ちびねこ

空白のちびねこのレビュー・感想・評価

空白(2021年製作の映画)
4.0
最初に課題を出されてしまう。
①花音は万引きをしたのか、しようとしたのか、していないのか?
②青柳は花音に何かをしたのか、しようとしたのか、していないのか?
正解が描かれていないので、ここは観る方それぞれの捉え方になってしまいます。

スピード違反を理由にパトカーから追跡を受け逃走していた乗用車が、他の走行していた自動車に衝突し、その車に乗っていた女性が怪我をしたという事件がありました。
その女性からパトカーの追跡は行き過ぎだったと訴えられましたが、裁判所は違法では無いと訴えを退けました。
逃げた花音を青柳が執ように追いかけたとしたらどうなのか?
映画を観ている限り、青柳は性犯罪を犯す人間には全く見えない。
花音はというととても大人しそうで、担任からも説教されて家では常に威圧的な父親に萎縮してしまっている。
スーパーの化粧品売り場で何となく手にしたマニキュアを“ふっ”とポケットに入れてしまった…かも、知れない。
たかが万引きごときと思うかもだけど、あんな個人スーパーでは小さな金額だってその損失は大きい。

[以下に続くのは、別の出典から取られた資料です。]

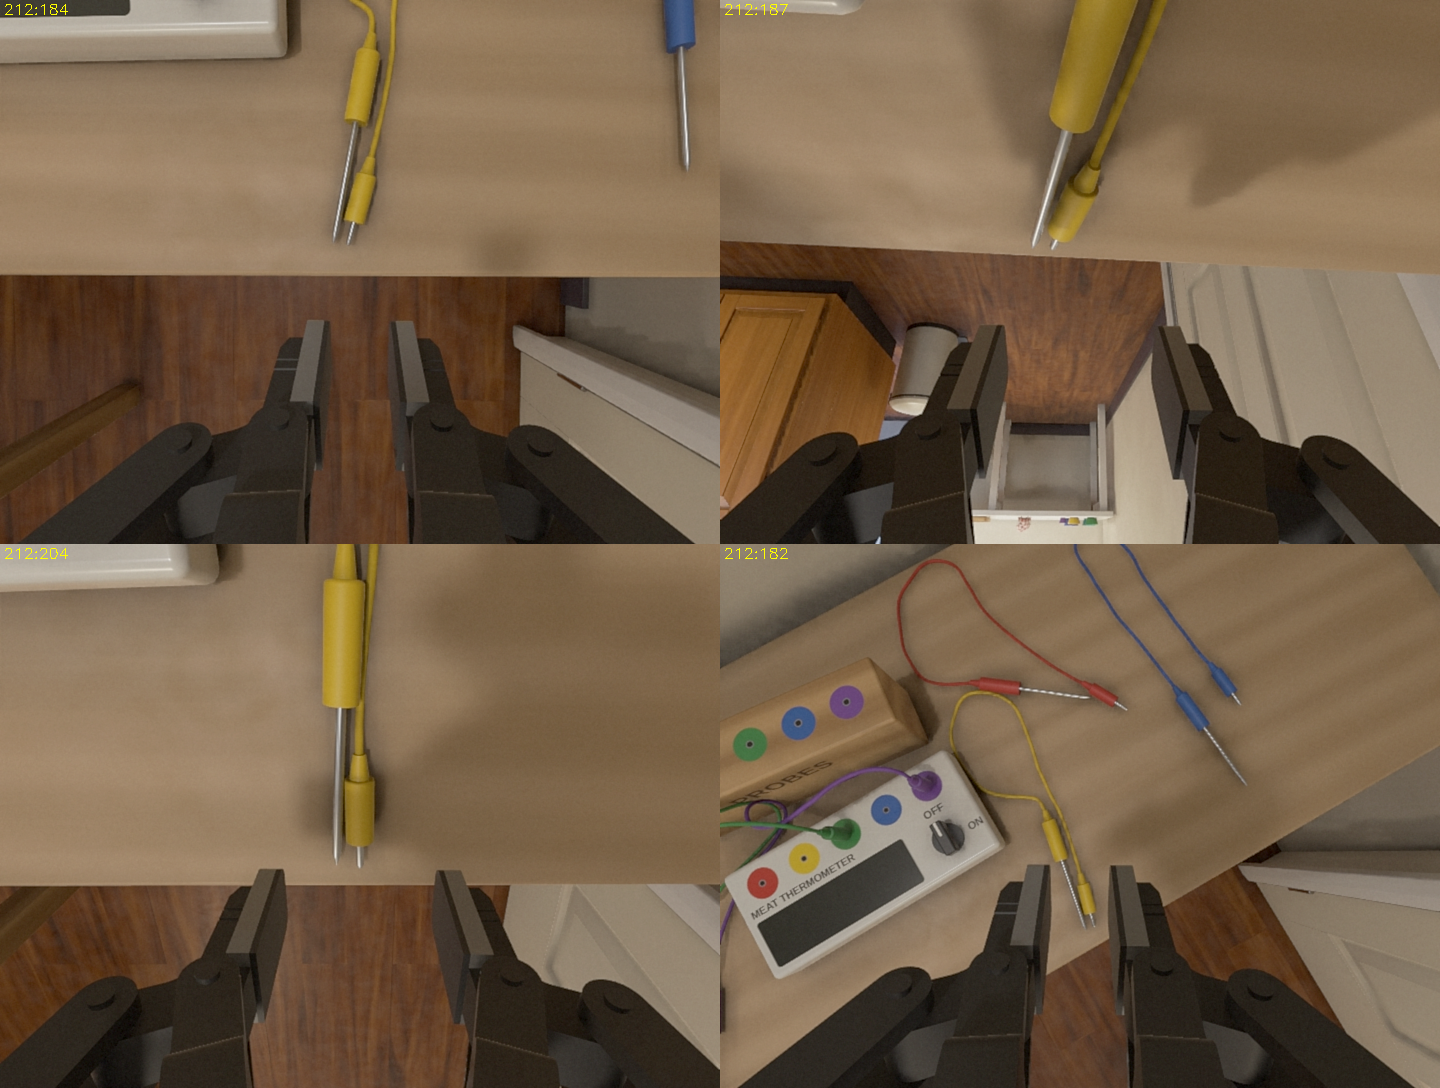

車を運転する以上、いつでも殺人犯になり得る事を心に止めておかなければいけない。
まさに今回のように、花音を最初に轢いてしまった女性。
自責の念に駆られ自殺してしまう。
その後に完全に轢き殺してしまったであろうトレーラーの運転手はその後は全く出て来ない。
葬儀に向う添田。
何を今更と思う。
母と共に謝りに来た時の添田の態度が全ての原因だとは思わないけど、もちろん添田の父親としての気持ちは分からなくも無いけど、誰彼構わず怒りをぶつける事は許される事なのか。
いや、確かにそれは悲痛な叫びなんだけど。
この時の緑の台詞には圧巻。
また、自分を責める被害者を作ってしまった。
他にも花音の担任の今井も胸を痛めている。

結局、最初に出された課題が解けない以上は、だれもが被害者であって誰もが加害者になってしまう。
久し振りにとても重く考えさせられた作品でした。